Major depressive disorder has been linked to dysregulation of the excitatory-inhibitory balance within the brain and the reduced ability to maintain homeostasis in response to internal or external stimuli [12, 45, 94, 95]. Both preclinical and clinical data support an association of depression with diverse defects in GABAergic neurotransmission. Epigenetic changes of the GABAergic system have been shown to be responsible for adult hippocampus neurogenesis and depression-like behaviors in prenatal-stressed mice [96]. In addition, alterations in DNA methyltransferase mRNA expression have been observed in the brains of individuals with MDD who died by suicide compared with the brains of non-MDD/suicide individuals, and this change in expression was associated with gene-specific aberrations in DNA methylation in the GABAA receptor α1 subunit promoter region within the frontopolar cortex [97]. Alterations in the DNA methylation signatures of GABA-related genes have also been reported in other psychiatric disorders, including autism spectrum disorder [98], schizophrenia [99, 100], psychosis with a history of chronic alcohol abuse [101], and bipolar disorder [102].
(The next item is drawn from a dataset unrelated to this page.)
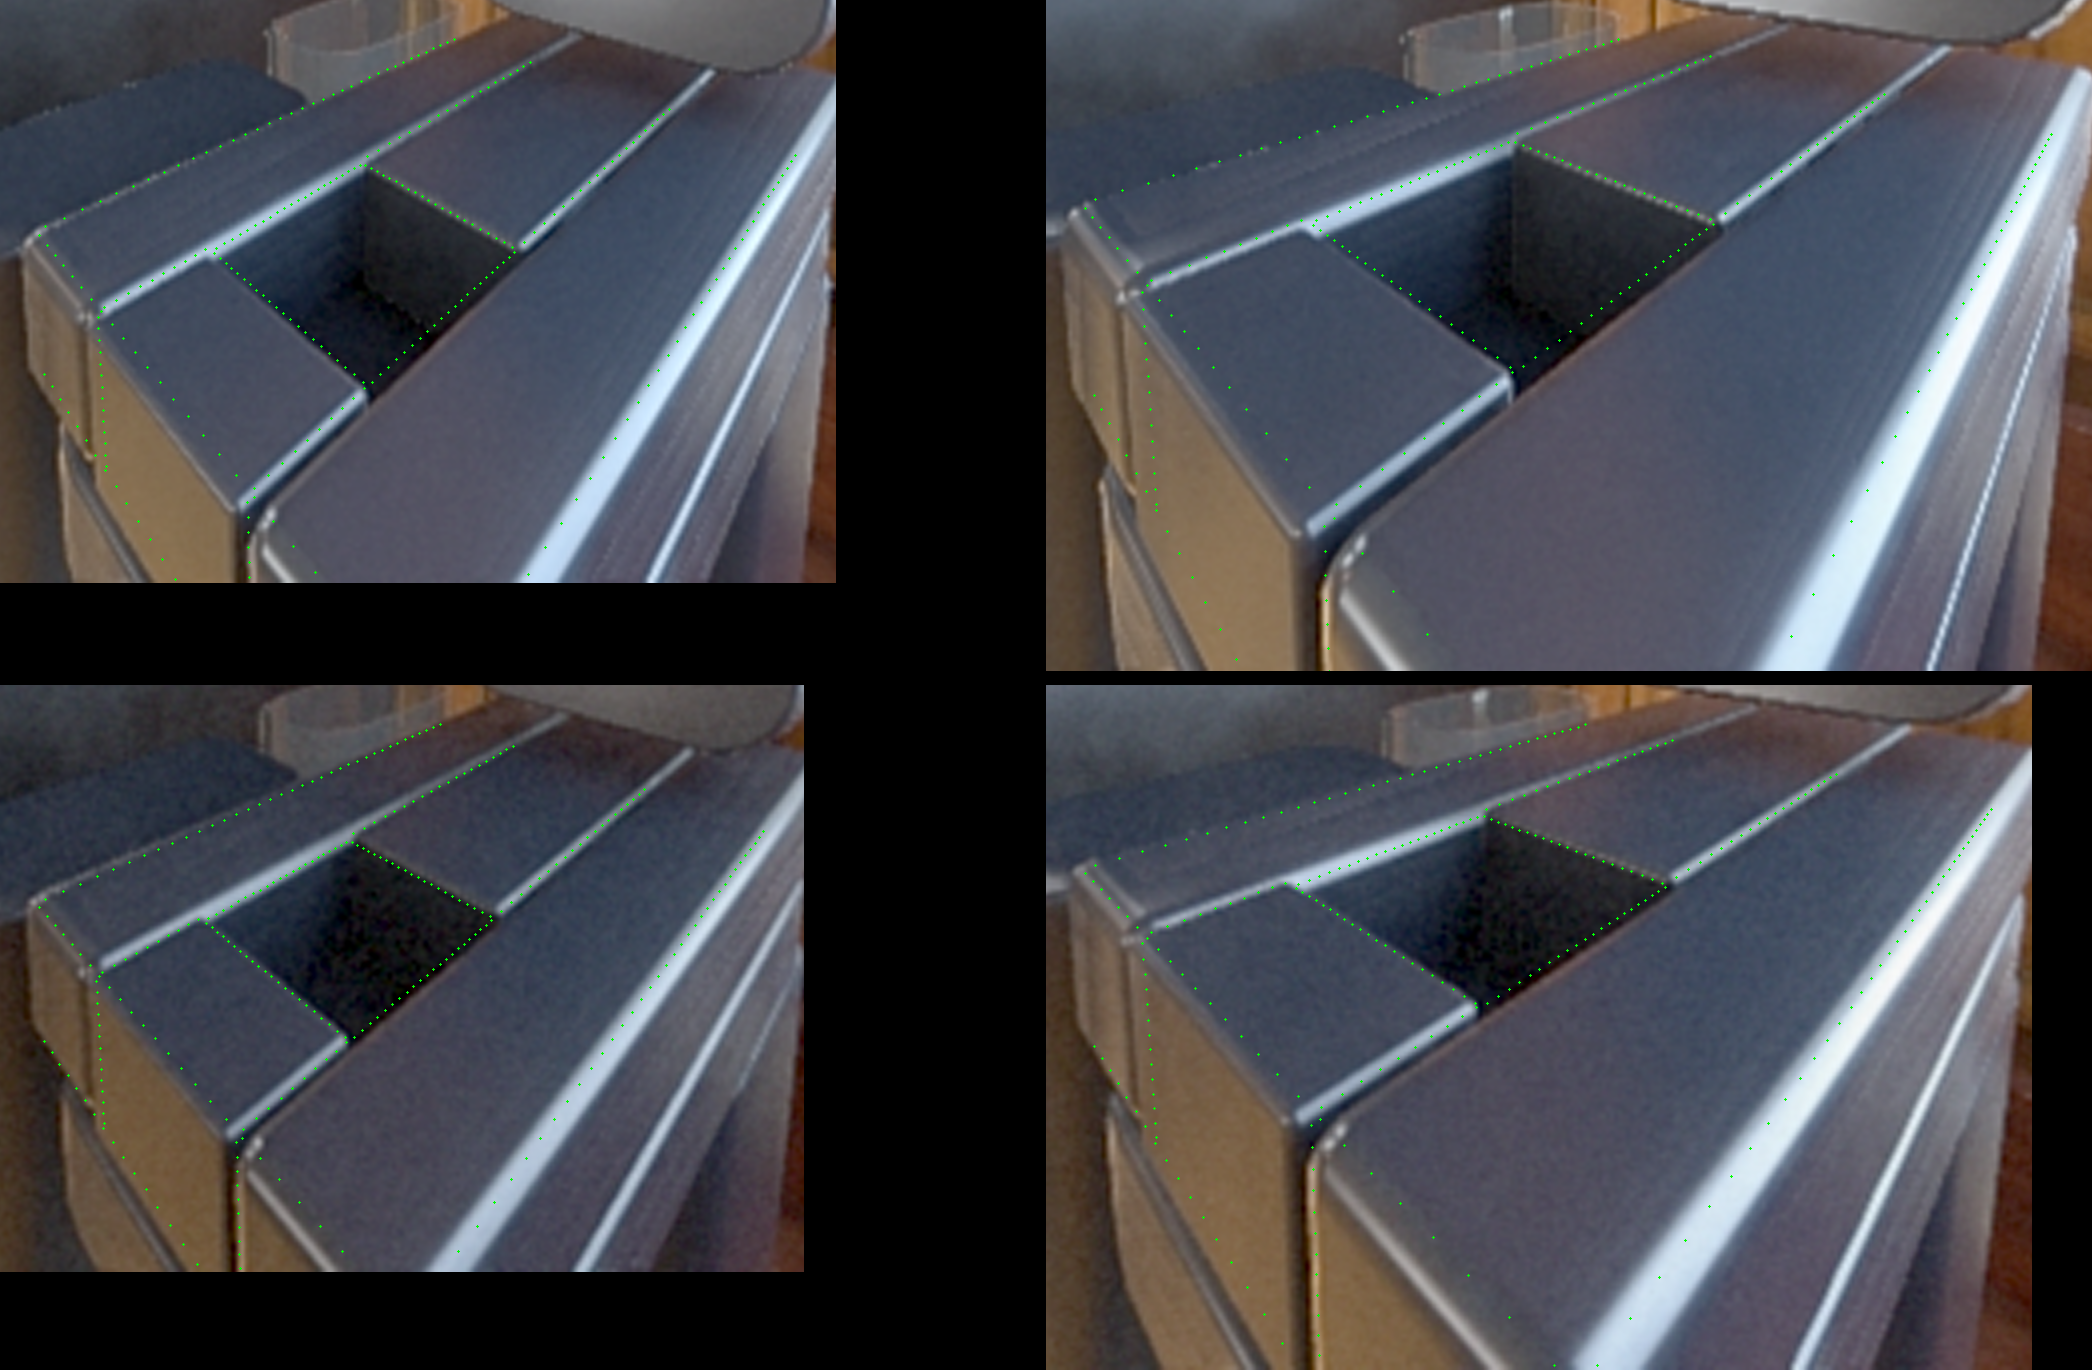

A review of postmortem studies found variable expression of various GABAA receptor subunit mRNAs of suicide victims with depressive disorders and patients with MDD [32, 103]. A large human gene expression analysis of cortical and subcortical regions from the brains of depression-related suicides found that the expression levels of genes involved in GABAergic transmission were among the most consistently changed [104]. Genetic alteration of the γ-subunit of the GABAA receptor disrupted the regulatory response of GABAergic neurons and led to depressive and anxiogenic behaviors in rodents [105,106,107]. Genetic studies in mice have shown that deletion of the GABAA receptor γ subunit led to impaired GABAergic signaling and behavioral and cognitive deficits that could be reversed by chronic desipramine or acute ketamine [105, 108], while deletion of the α2 subunit led to depressive- or anxiety-like behaviors [109, 110]. Mice with decreased GABAA receptor δ subunit expression displayed anxiety-like behavior and maternal neglect postpartum, and administration of the δ subunit selective agonist 4,5,6,7-tetrahydroisoxazolo[5,4-c]pyridin-3-ol (THIP) reduced the abnormal behaviors [111]. Similarly, administration of SGE-516, a NAS GABAA receptor PAM, rescued these abnormal behaviors in this same model [112].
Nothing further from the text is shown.